«Dorénavant, il est parfaitement envisageable de réaliser toutes sortes de transactions relatives à un bien immobilier en recourant à un DEEP, ce dernier ayant valeur probante sur le bien ou le droit lié à cet actif immobilier.»
Par Jérôme Sutour, avocat associé, responsable des pratiques services financiers et blockchain/crypto-actifs. Il intervient sur tous les aspects de régulation bancaire et financière. Il accompagne plusieurs acteurs spécialisés dans la tokenisation des actifs financiers et immobiliers et l’offre au public de crypto-actifs. jerome.sutour@cms-fl.com
Si l’immobilier, par définition ancré dans le réel, peut apparaître éloigné de la blockchain qui est par essence immatérielle, l’analyse des caractéristiques intrinsèques des dispositifs électroniques d’enregistrement partagés («DEEP», l’autre nom de la blockchain) et des opérations immobilières déjà réalisées laisse au contraire espérer un avenir radieux à leur association.
Pour rappel, le DEEP peut être envisagé comme un registre électronique partagé permettant une grande transparence et sécurité sur les informations qui y sont portées. Le droit français a, dans un premier temps, retenu son utilisation pour les minibons, puis pour les titres financiers qui ne sont pas admis aux opérations d’un dépositaire central, en prévoyant que ces derniers peuvent être, sur décision de l’émetteur, inscrits dans un DEEP (article L.211-7 du Code monétaire et financier – CMF).
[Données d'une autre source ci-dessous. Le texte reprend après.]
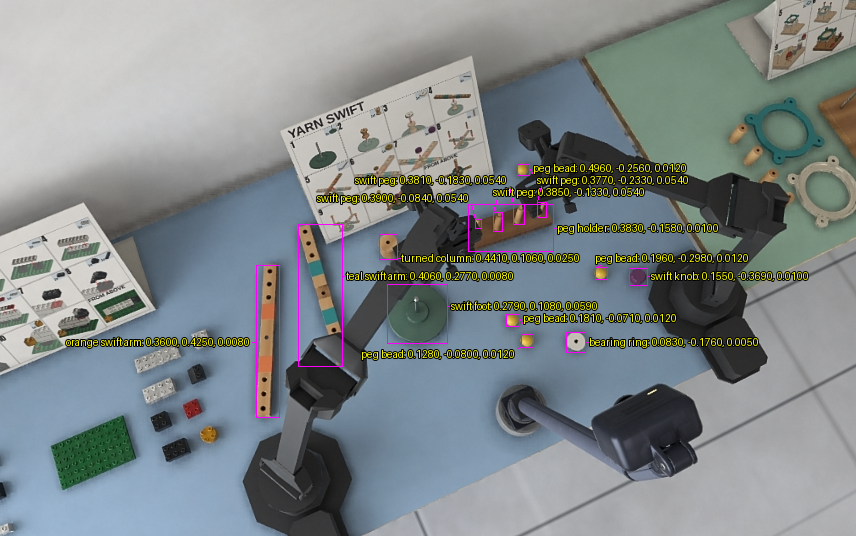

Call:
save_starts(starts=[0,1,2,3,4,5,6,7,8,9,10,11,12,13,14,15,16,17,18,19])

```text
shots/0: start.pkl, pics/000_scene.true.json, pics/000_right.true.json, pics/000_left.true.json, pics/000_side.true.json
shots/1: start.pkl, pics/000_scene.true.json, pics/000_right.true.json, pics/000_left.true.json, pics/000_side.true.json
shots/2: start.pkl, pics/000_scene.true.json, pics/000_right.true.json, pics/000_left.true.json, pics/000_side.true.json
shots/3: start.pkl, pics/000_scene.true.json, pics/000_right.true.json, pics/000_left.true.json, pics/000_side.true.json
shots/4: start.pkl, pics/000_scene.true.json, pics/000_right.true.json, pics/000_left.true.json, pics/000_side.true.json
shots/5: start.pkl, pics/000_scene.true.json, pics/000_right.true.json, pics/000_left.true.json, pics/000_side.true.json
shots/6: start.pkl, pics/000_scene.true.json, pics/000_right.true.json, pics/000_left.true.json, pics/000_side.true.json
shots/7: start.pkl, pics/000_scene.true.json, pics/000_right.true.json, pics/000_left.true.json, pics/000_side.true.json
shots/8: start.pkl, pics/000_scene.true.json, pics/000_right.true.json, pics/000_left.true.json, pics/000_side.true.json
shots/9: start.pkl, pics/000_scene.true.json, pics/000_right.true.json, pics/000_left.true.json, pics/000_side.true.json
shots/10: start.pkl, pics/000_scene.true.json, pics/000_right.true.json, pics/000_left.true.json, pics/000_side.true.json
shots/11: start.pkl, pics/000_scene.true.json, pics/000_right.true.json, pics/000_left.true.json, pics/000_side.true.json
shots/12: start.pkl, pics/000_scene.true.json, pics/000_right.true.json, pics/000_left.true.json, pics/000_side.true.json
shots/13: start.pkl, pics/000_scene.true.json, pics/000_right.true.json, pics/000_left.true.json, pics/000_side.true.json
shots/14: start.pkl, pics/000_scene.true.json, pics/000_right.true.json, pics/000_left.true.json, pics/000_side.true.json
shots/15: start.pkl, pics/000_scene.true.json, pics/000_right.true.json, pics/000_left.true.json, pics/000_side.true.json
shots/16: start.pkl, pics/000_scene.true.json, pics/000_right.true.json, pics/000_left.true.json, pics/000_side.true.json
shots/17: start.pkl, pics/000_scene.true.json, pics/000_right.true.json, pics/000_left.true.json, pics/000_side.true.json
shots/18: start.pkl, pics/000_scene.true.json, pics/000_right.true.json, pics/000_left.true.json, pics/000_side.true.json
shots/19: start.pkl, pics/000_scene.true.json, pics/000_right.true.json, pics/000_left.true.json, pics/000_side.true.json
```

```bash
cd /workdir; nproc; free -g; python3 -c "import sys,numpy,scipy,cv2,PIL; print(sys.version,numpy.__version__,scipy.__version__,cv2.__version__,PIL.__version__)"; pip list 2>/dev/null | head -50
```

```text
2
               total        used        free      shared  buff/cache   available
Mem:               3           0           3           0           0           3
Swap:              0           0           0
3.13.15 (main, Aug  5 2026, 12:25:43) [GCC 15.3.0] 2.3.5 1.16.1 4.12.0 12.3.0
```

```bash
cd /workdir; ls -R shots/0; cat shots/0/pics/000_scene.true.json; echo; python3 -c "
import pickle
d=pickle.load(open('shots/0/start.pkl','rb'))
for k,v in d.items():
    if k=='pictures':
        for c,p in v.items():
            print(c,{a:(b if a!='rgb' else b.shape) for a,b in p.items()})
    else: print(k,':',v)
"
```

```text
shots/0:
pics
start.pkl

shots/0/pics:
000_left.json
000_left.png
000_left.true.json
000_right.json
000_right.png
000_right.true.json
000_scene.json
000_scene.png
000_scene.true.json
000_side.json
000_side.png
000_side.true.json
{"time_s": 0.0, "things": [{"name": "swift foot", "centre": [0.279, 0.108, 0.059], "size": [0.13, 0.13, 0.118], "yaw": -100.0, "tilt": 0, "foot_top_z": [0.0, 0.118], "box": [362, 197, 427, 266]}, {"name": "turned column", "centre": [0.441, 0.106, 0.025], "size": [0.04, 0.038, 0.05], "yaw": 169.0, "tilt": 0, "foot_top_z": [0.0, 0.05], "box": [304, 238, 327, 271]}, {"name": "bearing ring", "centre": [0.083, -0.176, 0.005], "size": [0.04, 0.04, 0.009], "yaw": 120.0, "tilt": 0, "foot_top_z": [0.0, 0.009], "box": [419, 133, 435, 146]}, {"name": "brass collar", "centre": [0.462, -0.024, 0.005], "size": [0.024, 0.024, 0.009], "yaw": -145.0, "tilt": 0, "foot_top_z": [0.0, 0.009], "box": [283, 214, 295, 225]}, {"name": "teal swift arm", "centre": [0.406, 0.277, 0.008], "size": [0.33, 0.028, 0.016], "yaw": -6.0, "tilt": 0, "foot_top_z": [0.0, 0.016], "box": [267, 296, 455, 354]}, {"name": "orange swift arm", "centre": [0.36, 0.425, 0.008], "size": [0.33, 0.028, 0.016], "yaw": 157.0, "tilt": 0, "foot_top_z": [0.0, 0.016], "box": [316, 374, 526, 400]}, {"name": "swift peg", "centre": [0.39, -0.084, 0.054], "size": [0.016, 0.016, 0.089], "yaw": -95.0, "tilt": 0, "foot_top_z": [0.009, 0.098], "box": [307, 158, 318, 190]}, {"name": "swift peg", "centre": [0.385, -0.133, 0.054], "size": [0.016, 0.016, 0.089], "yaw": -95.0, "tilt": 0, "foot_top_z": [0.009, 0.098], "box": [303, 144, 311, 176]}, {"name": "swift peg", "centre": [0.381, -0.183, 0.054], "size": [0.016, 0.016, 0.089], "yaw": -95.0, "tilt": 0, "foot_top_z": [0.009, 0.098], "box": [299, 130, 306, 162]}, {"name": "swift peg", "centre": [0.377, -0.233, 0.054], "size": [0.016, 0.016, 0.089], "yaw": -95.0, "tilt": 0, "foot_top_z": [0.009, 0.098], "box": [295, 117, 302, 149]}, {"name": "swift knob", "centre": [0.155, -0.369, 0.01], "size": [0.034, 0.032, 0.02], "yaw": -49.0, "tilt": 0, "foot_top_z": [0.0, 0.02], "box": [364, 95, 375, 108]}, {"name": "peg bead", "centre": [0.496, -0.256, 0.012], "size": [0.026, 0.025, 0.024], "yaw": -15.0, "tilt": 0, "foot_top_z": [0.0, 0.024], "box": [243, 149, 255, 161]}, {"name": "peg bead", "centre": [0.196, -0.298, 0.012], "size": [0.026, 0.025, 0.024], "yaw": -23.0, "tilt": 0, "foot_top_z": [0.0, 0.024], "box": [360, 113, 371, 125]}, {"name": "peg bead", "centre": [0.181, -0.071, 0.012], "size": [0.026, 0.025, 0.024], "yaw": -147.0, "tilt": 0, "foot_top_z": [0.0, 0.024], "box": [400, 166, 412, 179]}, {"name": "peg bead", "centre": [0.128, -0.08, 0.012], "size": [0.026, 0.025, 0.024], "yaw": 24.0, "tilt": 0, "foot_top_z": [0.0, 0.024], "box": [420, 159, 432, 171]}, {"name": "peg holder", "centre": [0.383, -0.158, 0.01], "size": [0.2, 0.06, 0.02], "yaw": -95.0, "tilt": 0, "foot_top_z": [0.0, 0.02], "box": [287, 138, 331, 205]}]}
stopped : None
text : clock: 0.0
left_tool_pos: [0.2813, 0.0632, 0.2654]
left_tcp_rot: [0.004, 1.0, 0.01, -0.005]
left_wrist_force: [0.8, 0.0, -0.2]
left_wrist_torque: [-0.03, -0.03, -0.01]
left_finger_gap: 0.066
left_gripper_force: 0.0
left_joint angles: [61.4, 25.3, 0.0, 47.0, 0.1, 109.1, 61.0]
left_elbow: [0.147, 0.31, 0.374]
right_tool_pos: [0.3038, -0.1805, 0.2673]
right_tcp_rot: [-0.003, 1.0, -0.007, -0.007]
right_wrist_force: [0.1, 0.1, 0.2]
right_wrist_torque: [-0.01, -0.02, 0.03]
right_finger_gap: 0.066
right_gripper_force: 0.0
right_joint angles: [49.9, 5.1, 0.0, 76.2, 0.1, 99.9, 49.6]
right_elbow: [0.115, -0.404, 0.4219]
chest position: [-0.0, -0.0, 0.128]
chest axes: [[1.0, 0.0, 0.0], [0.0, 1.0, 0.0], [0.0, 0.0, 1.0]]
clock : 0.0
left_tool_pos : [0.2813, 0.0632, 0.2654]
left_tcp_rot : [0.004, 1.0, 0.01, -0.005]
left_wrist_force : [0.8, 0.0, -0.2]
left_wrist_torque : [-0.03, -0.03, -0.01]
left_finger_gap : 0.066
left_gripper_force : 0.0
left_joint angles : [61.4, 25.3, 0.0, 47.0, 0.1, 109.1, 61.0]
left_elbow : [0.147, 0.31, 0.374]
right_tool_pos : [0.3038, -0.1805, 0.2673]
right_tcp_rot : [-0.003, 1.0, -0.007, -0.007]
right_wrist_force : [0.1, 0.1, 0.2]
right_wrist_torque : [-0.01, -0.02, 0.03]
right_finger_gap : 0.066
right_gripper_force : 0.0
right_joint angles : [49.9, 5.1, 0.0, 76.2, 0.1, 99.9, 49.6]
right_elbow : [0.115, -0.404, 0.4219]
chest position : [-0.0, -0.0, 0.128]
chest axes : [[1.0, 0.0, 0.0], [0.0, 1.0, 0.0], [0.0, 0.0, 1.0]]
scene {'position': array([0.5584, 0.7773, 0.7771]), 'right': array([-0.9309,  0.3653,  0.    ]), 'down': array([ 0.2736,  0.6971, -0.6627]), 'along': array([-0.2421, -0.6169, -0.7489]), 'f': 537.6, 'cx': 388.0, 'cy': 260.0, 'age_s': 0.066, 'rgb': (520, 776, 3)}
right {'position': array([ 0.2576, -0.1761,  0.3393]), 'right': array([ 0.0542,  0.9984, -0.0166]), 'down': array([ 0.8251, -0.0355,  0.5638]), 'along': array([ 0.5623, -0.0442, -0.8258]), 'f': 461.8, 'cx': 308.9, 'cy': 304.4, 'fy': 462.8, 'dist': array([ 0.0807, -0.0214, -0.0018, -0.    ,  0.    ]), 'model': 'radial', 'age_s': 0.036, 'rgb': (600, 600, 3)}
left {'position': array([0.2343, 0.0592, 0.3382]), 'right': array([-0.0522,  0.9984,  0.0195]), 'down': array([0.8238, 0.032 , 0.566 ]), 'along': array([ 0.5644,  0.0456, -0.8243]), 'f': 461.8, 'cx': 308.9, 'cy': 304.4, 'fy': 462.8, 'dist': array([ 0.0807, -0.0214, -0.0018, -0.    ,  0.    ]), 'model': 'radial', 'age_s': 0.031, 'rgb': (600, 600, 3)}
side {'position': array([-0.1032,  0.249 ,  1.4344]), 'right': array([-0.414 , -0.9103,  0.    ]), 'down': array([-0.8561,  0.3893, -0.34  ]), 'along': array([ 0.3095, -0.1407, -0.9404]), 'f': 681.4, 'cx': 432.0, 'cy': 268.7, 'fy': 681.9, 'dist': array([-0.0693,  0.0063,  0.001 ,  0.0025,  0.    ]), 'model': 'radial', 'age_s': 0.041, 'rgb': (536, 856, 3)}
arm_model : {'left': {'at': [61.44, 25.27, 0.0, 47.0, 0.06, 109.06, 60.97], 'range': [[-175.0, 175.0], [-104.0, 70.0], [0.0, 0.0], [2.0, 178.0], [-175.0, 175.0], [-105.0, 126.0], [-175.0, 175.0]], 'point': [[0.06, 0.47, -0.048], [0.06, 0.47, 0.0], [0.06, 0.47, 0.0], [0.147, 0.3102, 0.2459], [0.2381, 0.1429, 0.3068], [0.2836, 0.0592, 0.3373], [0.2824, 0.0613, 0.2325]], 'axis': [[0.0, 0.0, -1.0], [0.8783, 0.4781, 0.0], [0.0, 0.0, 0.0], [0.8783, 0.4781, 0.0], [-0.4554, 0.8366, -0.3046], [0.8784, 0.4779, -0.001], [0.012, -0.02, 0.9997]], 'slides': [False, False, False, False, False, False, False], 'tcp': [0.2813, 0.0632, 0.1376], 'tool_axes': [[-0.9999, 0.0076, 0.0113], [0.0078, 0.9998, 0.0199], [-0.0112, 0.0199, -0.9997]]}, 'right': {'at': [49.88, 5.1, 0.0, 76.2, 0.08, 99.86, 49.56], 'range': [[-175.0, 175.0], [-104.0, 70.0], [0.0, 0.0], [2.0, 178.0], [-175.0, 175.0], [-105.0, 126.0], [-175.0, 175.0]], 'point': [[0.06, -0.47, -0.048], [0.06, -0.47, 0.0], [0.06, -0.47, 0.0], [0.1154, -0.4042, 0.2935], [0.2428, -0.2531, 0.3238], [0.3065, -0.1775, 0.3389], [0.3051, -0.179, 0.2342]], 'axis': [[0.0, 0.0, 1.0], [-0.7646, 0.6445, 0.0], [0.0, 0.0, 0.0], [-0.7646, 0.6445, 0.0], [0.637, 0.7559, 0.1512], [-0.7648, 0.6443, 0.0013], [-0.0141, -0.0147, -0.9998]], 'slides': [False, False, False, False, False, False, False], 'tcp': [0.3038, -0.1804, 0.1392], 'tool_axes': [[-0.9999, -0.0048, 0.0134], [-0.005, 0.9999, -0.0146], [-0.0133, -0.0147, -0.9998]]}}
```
Le seul fait que ce nouveau mode d’inscription des titres soit reconnu offre potentiellement à l’immobilier une plus grande flexibilité et liquidité. En effet, les sociétés non cotées sont, en général, moins liquides que les sociétés cotées. Toutefois, le recours à l’inscription en DEEP permet à toutes les personnes ayant accès à ce registre d’obtenir une information claire et complète sur la structure de leur actionnariat. Ainsi, associée à la possibilité offerte par la blockchain de réaliser des opérations d’acquisition/cession directement, la liquidité d’un actif immobilier détenu au travers d’une société est facilité, d’autant que l’Autorité des marchés financiers a pu reconnaître «qu’une interface qui proposerait uniquement un affichage des intérêts acheteurs et vendeurs relatifs à des instruments financiers, dont les titres financiers inscrits dans un DEEP, sans exécution ni rencontre des intérêts acheteurs et vendeurs ne nécessite pas un agrément au titre de l’exploitation d’une plate-forme de négociation au sens de la directive MIF 2»1.
Au-delà du recours à la blockchain pour l’inscription des titres financiers aux fins de faciliter les opérations immobilières, blockchain et immobilier peuvent être associés quasiment sans aucune limite, si ce n’est la nécessité de recourir à un notaire en vue de la réalisation du transfert de droits réels. En effet, à l’occasion de la loi n° 2019-486 du 22 mai 2019 relative à la croissance et la transformation des entreprises dite loi Pacte, le droit français a reconnu le concept de «jeton» défini comme «tout bien incorporel représentant, sous forme numérique, un ou plusieurs droits pouvant être émis, inscrits, conservés ou transférés au moyen d’un dispositif d’enregistrement électronique partagé permettant d’identifier, directement ou indirectement, le propriétaire dudit bien» (article L.552-2 du CMF).
Dorénavant, il est parfaitement envisageable de réaliser toutes sortes de transactions relatives à un bien immobilier en recourant à un DEEP, ce dernier ayant valeur probante sur le bien ou le droit lié à cet actif immobilier. Des schémas distinguant ainsi la valeur d’usage d’un actif immobilier du droit de propriété sur cet actif sont désormais possibles dans un environnement sécurisé, transparent et automatisé. On peut dès lors, par exemple, envisager des projets de time sharing d’un bien immobilier où le temps d’utilisation du bien serait matérialisé dans la blockchain. D’autres formes d’exploitation sont ainsi concevables pour autant que l’obligation d’inscription au registre des notaires soit encore, si elle est nécessaire, respectée… à moins que le droit français n’évolue de nouveau sur ce point.
1. Position AMF - DOC-2020-02 - Précisions relatives à la notion de plate-forme de négociation, applicables notamment aux titres financiers inscrits dans un dispositif électronique d’enregistrement partagé.